Arctic lowlands are characterized by large numbers of small waterbodies, which are known to affect surface energy budgets and the global carbon cycle. Statistical analysis of their size distributions has been hindered by the shortage of observations at sufficiently high spatial resolutions. This situation has now changed with the high-resolution (<5 m) circum-Arctic Permafrost Region Pond and Lake (PeRL) database recently becoming available. We have used this database to make the first consistent, high-resolution estimation of Arctic waterbody size distributions, with surface areas ranging from 0.0001 km(2) (100 m(2)) to 1 km(2). We found that the size distributions varied greatly across the thirty study regions investigated and that there was no single universal size distribution function (including power-law distribution functions) appropriate across all of the study regions.
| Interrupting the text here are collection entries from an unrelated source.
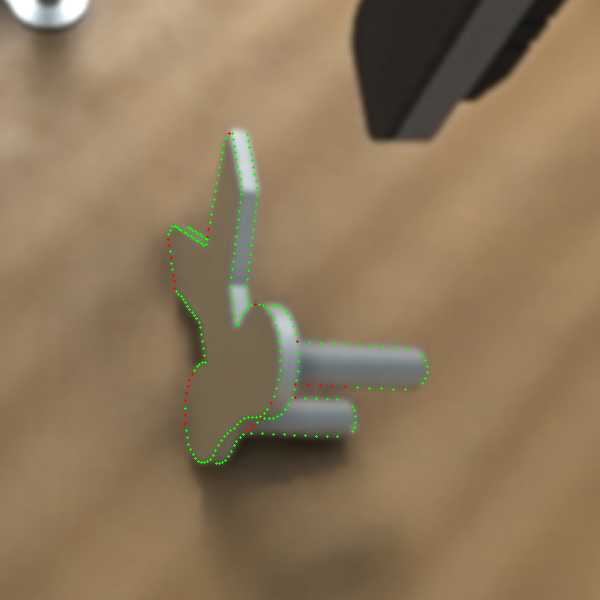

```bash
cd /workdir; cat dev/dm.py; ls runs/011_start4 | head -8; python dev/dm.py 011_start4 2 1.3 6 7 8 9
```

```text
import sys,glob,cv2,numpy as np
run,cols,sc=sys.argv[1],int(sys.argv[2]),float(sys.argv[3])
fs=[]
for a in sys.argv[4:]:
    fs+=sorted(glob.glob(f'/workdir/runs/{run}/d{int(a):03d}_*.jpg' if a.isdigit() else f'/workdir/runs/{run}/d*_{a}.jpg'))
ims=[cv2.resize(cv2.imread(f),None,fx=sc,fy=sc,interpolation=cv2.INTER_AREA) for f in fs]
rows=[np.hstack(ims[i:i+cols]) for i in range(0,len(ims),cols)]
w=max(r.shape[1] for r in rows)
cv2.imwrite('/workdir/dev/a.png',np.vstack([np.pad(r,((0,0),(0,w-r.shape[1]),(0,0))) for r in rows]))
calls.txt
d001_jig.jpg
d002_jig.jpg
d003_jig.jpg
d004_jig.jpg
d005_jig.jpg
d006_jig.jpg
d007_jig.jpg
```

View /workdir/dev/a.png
We did, however, find close relationships between the statistical moments (mean, variance, and skewness) of the waterbody size distributions from different study regions. Specifically, we found that the spatial variance increased linearly with mean waterbody size (R-2 = 0.97, p < 2.2e-16) and that the skewness decreased approximately hyperbolically. We have demonstrated that these relationships (1) hold across the 30 Arctic study regions covering a variety of (bio)climatic and permafrost zones, (2) hold over time in two of these study regions for which multi-decadal satellite imagery is available, and (3) can be reproduced by simulating rising water levels in a high-resolution digital elevation model. The consistent spatial and temporal relationships between the statistical moments of the waterbody size distributions underscore the dominance of topographic controls in lowland permafrost areas. These results provide motivation for further analyses of the factors involved in waterbody development and spatial distribution and for investigations into the possibility of using statistical moments to predict future hydrologic dynamics in the Arctic.